How Understanding Behavior Will Improve Process Performance
I talked to Russ Gould of Kofax about the role of behavioral analysis in improving process outcomes. Russ will be presenting ‘Understanding How Behavior-Based Analytics Affects Process Outcomes in a Healthcare Scenario’ at APQC’s 2017 Process & Performance Management Conference October 2-6.
What role does business intelligence play in managing process performance?
You need to measure something in order to manage it. Business intelligence (BI) is limited in its ability to manage process performance because it typically looks at each type of data point in a process individually, providing no means to capitalize on the process context of the data. To better understand how a business process is performing, we must extend BI to track metrics on process behaviors including what steps are done, in what sequence, and how long each step takes.
What are the limitations of traditional analytics dashboards when it comes to process management?
BI traditionally aggregates identical data points to measure discrete aspects of process performance, yet provides no support in understanding factors such as profitability, customer satisfaction, or turnaround time related to specific process rules. Process intelligence is required, using all relevant, real time data sources to calculate process metrics based on timing, sequencing, and properties of the steps in each process instance. The resulting range of dashboard views make it easy to see a process following an expected flow, identify deviations and bottlenecks, and define alerts when specific process behaviors are detected. It’s essential information that supports better operational decisions than BI dashboards limited to only traditional non-process aware metrics.
What drives the need for real-time visibility in each process step?
Because organizations are made up of processes, process effectiveness is fundamental to achieving objectives and success. Certain aspects of process optimization can be accomplished with process intelligence and behavior based analytics operating on historical data. Near real-time data extends a platform’s capability by showing process bottlenecks developing in real time. Alerts signal if a process instance is not in compliance with sequence or timing rules, providing an up to the minute view of the health of any business process.
What are some approaches that organizations can use to capture behavior-based analytics?
Organizations typically go one of three routes. Solutions can be built from scratch relying on programmers; they can employ a traditional BI tool, using programmers to code the process intelligence capability; or they can deploy analytics and process intelligence software with these capabilities already built in. It’s important to recognize that the homegrown options can be very costly in terms of time to value, expensive programmers, and inflexibility for the business user. For example, behavior based analytics should ideally allow end-users to define a process behavior of interest and see how it relates to metric outcomes. This does not require process behaviors or rules to be defined ahead of time and implemented by a developer. In its third release supporting Behavior Based Analytics, Kofax Insight now supports end-users in defining increasingly complex process behaviors that closely map to business requirements and are typically not implemented in a BPM or workflow tool. This means that an end-user can experiment with defining process behaviors of interest, gaining insight on varied metric results when rules were or were not followed.

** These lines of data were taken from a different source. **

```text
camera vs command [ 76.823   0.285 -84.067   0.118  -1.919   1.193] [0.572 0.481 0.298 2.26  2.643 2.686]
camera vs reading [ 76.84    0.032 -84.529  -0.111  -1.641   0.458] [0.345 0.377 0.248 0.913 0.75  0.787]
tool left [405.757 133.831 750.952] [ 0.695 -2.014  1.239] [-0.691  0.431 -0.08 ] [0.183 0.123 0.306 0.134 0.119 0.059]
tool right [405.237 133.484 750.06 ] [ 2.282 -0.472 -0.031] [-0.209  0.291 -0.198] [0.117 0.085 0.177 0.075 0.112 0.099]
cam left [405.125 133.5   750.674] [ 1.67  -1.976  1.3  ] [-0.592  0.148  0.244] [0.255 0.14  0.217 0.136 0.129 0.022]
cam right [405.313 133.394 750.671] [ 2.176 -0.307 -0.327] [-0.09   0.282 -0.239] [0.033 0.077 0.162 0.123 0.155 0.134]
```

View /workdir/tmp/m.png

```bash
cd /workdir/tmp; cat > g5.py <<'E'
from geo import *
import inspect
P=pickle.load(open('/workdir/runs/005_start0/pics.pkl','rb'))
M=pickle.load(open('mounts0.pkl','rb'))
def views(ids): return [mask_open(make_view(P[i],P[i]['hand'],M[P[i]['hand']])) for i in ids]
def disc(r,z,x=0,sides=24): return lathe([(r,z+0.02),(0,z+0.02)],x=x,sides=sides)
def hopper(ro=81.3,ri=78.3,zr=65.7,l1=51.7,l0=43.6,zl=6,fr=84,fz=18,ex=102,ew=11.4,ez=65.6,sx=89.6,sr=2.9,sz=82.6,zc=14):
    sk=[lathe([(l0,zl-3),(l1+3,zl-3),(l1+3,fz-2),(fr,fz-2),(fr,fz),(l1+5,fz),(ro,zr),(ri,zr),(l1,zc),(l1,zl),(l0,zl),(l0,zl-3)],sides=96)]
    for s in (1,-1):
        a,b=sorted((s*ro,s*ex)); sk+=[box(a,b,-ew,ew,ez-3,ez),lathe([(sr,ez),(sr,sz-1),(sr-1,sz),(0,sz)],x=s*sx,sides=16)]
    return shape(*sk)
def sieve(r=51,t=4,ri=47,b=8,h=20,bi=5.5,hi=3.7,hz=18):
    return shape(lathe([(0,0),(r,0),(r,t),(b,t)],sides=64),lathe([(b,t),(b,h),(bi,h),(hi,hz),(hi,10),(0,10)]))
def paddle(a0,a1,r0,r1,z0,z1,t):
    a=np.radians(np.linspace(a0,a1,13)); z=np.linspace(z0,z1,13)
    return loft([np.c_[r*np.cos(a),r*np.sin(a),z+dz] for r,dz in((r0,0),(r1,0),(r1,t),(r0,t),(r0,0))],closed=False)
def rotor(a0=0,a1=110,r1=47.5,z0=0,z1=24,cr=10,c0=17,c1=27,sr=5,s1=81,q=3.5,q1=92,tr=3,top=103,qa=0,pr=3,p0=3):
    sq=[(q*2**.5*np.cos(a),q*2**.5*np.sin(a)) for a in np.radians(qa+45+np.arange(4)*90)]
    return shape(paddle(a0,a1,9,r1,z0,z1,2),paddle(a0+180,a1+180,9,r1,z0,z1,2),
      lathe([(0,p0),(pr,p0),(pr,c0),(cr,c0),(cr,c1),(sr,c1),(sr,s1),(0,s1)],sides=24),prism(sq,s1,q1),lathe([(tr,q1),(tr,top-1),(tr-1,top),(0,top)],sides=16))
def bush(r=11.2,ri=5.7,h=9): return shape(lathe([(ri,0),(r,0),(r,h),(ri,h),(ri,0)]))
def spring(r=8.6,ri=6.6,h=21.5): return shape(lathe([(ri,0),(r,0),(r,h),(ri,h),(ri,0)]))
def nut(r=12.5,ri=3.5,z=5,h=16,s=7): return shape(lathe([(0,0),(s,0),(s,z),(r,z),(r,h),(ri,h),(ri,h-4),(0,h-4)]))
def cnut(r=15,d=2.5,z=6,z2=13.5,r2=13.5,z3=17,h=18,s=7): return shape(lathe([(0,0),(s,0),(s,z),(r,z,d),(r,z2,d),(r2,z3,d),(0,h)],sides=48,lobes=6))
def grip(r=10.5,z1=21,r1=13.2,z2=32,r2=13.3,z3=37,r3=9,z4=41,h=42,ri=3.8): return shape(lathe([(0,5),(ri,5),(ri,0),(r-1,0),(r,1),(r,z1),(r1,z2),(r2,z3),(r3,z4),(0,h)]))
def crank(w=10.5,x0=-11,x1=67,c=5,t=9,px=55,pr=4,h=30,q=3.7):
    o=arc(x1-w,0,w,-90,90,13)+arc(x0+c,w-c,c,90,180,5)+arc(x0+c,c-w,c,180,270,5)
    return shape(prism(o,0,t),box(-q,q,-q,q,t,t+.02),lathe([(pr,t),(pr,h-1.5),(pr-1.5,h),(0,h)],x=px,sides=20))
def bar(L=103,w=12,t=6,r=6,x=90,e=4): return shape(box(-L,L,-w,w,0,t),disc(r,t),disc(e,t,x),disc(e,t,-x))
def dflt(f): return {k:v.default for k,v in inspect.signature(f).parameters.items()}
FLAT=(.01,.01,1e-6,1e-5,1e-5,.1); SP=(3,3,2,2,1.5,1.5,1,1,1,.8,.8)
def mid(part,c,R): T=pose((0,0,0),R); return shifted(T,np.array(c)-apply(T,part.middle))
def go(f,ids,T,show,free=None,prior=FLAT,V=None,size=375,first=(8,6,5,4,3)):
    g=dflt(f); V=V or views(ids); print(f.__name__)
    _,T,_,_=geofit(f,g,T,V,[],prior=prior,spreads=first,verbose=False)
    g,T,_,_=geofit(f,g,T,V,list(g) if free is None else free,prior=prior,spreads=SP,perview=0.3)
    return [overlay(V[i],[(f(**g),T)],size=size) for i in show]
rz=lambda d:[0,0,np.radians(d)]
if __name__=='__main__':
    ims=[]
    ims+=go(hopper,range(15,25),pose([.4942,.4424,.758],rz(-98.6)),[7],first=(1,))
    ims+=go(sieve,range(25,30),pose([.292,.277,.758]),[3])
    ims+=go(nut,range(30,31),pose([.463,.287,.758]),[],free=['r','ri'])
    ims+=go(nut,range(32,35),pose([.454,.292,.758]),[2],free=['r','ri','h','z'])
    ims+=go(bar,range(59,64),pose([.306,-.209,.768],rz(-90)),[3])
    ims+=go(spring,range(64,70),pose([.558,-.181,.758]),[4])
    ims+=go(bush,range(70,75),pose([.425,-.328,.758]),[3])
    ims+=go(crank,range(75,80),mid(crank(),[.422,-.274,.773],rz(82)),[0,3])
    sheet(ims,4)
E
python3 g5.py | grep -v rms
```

What’s the biggest challenge in understanding how behavior impacts process performance?
BI tools don’t analyze process behavior. Process monitoring and mining tools don’t track traditional metrics. To see how process behavior impacts process performance, you need a platform that monitors and quantifies process behaviors, captures the metrics that relate to each process, and uses these two together to demonstrate how process behaviors relate to metric results.